The Medicare claims database is listed as one of several possible sources of data in section 505(k)(3)(C)(i)(III)(aa). I want to assure my friends from Montana and Iowa that our intent is that Medicare's participation will be determined by provisions of the Social Security Act, over which the Finance Committee has exclusive jurisdiction. Nothing in this section is intended to infringe on that jurisdiction or to in any way preempt the ability of the Finance committee to act to specify the participation or nonparticipation of the Medicare claims data base in the system established under section 905.

The matter before the Senate amends the Federal Food, Drug and Cosmetic Act. The section to which you have raised concerns authorizes use of Medicare data ``as available.'' I acknowledge that under current law, that is not possible.

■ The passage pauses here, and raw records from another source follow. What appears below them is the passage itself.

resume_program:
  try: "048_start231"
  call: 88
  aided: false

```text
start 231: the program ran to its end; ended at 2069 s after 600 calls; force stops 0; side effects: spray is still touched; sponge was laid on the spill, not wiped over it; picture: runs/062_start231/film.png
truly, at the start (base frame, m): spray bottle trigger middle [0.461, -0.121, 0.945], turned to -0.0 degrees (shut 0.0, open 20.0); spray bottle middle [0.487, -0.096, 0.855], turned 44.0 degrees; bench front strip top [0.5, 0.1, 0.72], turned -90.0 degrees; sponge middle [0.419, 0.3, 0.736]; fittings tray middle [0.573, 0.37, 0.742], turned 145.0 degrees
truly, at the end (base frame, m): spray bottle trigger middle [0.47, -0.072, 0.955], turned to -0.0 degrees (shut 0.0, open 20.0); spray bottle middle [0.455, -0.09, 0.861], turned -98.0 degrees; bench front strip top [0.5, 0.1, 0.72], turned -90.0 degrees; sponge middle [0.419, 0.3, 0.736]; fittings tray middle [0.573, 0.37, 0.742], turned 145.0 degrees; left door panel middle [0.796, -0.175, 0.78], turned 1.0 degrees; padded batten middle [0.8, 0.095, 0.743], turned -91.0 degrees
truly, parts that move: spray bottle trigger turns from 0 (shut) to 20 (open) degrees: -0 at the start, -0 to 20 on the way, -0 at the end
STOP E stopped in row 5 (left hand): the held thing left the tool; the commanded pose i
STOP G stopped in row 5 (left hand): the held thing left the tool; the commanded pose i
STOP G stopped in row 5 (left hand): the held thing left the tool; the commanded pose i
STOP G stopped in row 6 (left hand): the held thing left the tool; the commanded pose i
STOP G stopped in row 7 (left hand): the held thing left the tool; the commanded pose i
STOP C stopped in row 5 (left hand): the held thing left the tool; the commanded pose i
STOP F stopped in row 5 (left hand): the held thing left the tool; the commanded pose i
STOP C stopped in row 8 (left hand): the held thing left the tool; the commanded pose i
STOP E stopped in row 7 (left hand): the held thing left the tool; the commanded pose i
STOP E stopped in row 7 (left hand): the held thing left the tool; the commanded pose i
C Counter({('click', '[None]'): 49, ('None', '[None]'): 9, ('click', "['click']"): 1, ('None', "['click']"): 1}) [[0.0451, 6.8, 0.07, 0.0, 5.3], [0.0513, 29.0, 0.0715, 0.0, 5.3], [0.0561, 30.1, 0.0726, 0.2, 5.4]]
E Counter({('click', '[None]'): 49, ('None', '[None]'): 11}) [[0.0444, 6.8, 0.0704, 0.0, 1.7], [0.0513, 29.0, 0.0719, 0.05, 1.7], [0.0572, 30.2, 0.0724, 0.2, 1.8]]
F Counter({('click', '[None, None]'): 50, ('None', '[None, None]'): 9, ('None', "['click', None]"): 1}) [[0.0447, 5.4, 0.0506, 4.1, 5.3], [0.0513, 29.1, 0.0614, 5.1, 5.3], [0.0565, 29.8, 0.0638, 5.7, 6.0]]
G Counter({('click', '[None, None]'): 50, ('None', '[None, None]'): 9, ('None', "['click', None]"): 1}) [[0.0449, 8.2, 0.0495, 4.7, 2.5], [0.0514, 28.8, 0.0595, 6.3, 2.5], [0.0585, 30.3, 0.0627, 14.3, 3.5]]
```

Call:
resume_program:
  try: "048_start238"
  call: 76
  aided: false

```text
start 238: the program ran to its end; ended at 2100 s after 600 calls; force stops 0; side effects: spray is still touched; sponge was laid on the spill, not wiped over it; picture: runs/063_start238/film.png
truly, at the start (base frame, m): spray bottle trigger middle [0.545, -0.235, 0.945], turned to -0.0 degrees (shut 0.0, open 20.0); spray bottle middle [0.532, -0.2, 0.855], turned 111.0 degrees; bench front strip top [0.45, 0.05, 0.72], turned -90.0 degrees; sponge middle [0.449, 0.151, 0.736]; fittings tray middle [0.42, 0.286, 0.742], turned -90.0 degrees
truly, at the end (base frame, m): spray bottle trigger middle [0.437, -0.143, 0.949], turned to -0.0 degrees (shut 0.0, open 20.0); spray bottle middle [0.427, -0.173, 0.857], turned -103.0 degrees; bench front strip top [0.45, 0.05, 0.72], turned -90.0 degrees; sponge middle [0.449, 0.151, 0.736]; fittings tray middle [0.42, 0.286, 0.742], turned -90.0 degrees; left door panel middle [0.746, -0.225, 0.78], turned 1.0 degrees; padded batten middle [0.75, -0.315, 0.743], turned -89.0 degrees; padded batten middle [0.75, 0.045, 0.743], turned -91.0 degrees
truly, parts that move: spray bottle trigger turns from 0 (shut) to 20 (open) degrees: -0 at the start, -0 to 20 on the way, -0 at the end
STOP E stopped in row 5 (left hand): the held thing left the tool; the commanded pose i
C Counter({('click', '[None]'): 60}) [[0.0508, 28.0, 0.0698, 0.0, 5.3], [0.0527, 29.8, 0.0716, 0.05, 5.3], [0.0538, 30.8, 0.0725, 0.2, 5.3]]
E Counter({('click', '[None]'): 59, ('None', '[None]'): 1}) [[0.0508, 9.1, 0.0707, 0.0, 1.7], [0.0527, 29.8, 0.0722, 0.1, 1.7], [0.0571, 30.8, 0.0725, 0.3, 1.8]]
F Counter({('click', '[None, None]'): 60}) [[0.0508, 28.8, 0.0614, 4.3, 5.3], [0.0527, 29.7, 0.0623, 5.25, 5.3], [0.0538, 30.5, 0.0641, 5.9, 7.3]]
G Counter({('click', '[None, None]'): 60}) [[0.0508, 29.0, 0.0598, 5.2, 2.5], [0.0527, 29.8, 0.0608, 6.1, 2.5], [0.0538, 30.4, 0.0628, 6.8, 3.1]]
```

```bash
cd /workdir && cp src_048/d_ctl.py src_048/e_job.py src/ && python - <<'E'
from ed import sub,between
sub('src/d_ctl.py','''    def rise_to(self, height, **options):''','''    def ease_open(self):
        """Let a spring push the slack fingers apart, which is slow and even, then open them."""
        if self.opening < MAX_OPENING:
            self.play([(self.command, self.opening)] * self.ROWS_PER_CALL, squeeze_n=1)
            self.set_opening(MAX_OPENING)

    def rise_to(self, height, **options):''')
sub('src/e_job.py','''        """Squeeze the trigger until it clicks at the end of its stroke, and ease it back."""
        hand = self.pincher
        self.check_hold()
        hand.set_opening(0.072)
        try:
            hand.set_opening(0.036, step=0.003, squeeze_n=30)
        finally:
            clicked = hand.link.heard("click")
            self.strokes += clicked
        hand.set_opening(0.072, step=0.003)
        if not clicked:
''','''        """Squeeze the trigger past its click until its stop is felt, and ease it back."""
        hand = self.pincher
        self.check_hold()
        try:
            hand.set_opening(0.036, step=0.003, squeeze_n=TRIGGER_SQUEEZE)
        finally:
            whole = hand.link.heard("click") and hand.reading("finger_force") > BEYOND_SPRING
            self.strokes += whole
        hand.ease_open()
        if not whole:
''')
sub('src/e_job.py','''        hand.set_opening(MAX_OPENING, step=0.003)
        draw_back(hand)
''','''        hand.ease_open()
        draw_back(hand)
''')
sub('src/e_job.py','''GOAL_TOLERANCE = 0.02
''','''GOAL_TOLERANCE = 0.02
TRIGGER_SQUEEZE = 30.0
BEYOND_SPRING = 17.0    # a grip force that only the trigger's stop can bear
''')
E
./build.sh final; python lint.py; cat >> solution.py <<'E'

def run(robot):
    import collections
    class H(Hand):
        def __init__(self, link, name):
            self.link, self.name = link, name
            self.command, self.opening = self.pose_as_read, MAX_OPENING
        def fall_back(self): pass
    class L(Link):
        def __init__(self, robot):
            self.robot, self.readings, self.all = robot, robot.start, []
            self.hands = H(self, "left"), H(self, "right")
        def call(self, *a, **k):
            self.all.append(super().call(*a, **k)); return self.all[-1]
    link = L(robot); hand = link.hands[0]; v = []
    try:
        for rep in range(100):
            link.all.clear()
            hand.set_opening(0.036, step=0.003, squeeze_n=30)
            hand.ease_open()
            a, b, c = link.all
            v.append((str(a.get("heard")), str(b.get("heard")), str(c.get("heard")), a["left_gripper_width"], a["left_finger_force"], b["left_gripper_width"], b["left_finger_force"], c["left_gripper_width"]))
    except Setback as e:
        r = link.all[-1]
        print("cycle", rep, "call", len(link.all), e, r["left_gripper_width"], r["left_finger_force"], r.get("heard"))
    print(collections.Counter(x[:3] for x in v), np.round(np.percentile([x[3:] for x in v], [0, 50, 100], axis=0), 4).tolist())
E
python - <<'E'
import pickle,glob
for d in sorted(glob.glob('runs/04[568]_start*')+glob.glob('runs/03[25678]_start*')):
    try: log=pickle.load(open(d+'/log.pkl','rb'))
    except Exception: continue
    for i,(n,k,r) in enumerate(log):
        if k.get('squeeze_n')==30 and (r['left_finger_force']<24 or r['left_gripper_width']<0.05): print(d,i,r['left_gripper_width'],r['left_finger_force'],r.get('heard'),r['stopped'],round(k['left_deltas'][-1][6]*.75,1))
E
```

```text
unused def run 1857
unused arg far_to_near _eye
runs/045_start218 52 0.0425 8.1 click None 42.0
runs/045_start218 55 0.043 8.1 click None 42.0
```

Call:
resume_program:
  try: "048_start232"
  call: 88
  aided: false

Mr. BAUCUS. I thank the chairman. I intend to continue working with my good friend Senator Grassley to address the release and use of Medicare data by Federal health agencies and private researchers soon through legislation written by the Finance Committee.

Mr. GRASSLEY. I agree with my colleague, Senator Baucus. I have been working a long time on legislation to permit the use of Medicare data to improve drug safety. After all this is some of the best and most complete data available. In fact, Senator Baucus and I joined together to introduce legislation to accomplish just that during the 109th Congress, S. 3987, the Medicare Data Access and Research Act, and this Congress, S. 1507, the Access to Medicare Data Act of 2007. Improving drug safety is a top priority of mine and the appropriate use of Medicare data will likely enhance drug safety. That will benefit all Americans. I look forward to completing our goals for Medicare data later this year and including this on legislation within the purview of the Finance Committee. We intend to clarify how Federal health agencies may use and release Medicare data and make the appropriate amendments in the Social Security Act. At that point, it will be important that the use of Medicare data be appropriately tied into the drug safety provisions of the FDA bill under consideration today. We would hope that our colleague, Senator Kennedy, would agree to make conforming amendments to the Federal Food, Drug and Cosmetic Act as needed to make FDA law consistent with appropriate Medicare law.

Mr. KENNEDY. I appreciate that conforming amendments in the Federal Food, Drug and Cosmetic Act may be necessary as you point out. I agree to work with the Senator in the future on this issue.

Mr. KENNEDY. Mr. President, I ask unanimous consent that the bill be read a third time, passed, the motion to reconsider be laid upon the table, and that any statements relating to the bill be printed in the Record, without further intervening action or debate.

The PRESIDING OFFICER. Without objection, it is so ordered.

The bill (H.R. 3580) was ordered to a third reading, was read the third time, and passed.

Mr. KENNEDY. Mr. President, the New England Journal of Medicine, which is probably the most distinguished medical journal in not only this country, probably in the world, has made the comment that this legislation is the greatest progress, in terms of drug safety, in a century. This ought to be reassuring for every family as to the safety of their prescription drugs and also in terms of their food.